Lady blue eyes : my life with Frank, Barbara Sinatra with Wendy Holden Thirty years after she first heard his voice singing to her from a jukebox at her local drive-in, Barbara began her love affair with Frank Sinatra. After a tempestuous courtship, she finally heard him say the wedding vows that began his fourth, final, and most enduring marriage; one that would last more than two decades until the end of his life. Generous and jealous, witty and wicked, Frank comes alive in this poignant inside story of the highs and lows of marriage to one of the world's most famous men. In this, her first public love letter to the husband she adored, his wife celebrates the sensational singer, sexy heartthrob, possessive mate, and loyal friend that was Frank Sinatra. This book will let his legions of fans see another side of "Ol' Blue Eyes." Though Frank Sinatra's children have written memoirs about their father, this is the first time his wife of twenty-two years is sharing intimate details of life with the man and the legend.

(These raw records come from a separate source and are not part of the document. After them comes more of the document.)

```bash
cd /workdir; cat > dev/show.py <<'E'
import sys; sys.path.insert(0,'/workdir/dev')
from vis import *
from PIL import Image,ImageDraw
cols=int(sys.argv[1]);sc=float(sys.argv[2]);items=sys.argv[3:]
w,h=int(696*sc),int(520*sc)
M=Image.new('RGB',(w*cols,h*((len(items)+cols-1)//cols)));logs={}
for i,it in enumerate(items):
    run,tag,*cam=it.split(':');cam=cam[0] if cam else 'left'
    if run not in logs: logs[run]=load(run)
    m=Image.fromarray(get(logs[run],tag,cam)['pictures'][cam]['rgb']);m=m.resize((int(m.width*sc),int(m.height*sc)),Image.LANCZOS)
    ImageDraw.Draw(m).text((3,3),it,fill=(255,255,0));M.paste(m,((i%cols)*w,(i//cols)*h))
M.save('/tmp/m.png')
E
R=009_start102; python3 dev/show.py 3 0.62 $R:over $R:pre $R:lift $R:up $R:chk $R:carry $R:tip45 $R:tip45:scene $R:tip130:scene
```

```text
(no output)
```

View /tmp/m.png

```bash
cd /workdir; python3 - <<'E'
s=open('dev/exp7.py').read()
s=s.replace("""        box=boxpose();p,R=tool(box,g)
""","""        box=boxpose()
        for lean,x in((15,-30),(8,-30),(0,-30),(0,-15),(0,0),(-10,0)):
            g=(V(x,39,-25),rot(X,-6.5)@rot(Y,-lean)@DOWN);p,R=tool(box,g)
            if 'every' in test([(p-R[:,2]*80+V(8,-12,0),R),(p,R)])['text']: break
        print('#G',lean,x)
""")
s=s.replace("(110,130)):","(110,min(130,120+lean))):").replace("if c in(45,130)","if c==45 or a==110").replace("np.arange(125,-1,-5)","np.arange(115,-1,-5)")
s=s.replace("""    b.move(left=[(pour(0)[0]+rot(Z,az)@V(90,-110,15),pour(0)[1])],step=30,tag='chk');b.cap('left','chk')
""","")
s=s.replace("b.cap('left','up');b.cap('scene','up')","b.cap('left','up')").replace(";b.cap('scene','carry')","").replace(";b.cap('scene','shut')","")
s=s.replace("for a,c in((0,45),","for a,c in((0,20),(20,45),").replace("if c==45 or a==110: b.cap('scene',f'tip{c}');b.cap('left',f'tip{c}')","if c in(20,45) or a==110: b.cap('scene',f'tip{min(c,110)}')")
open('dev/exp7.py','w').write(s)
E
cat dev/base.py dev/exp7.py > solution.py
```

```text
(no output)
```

Sinatra's century : one hundred notes on the man and his world, David Lehman In celebration of his one-hundredth birthday, a charming, irresistibly readable, and handsomely packaged look back at the life and times of the greatest entertainer in American history, Frank Sinatra. Sinatra’s Century is an irresistible collection of one-hundred short reflections on the man, his music, and his larger-than-life story, by a lifetime fan who also happens to be one of the poetry world’s most prominent voices. David Lehman uses each of these short pieces to look back on a single facet of the entertainer’s story. Lehman offers new insights and revisits familiar stories—Sinatra’s dramatic love affairs with some of the most beautiful stars in Hollywood, including Lauren Bacall, Marilyn Monroe, and Ava Gardner; his fall from grace in the late 1940s and resurrection during the “Capitol Years” of the 1950s; his bonds with the rest of the Rat Pack; and his long tenure as the Chairman of the Board, viewed as the eminence grise of popular music inspiring generations of artists, from Bobby Darin to Bono to Bob Dylan. Brimming with Lehman’s own lifelong affection for Sinatra, the book includes lists of unforgettable performances; engaging insight on what made Sinatra the model of American machismo—and the epitome of romance; and clear-eyed assessments of the foibles that impacted his life and work.
Why Sinatra matters, Pete Hamill In this unique homage to an American icon, journalist and award-winning author Pete Hamill evokes the essence of Sinatra--examining his art and his legend from the inside, as only a friend of many years could do. Shaped by Prohibition, the Depression, and war, Francis Albert Sinatra became the troubadour of urban loneliness. With his songs, he enabled millions of others to tell their own stories, providing an entire generation with a sense of tradition and pride belonging distinctly to them.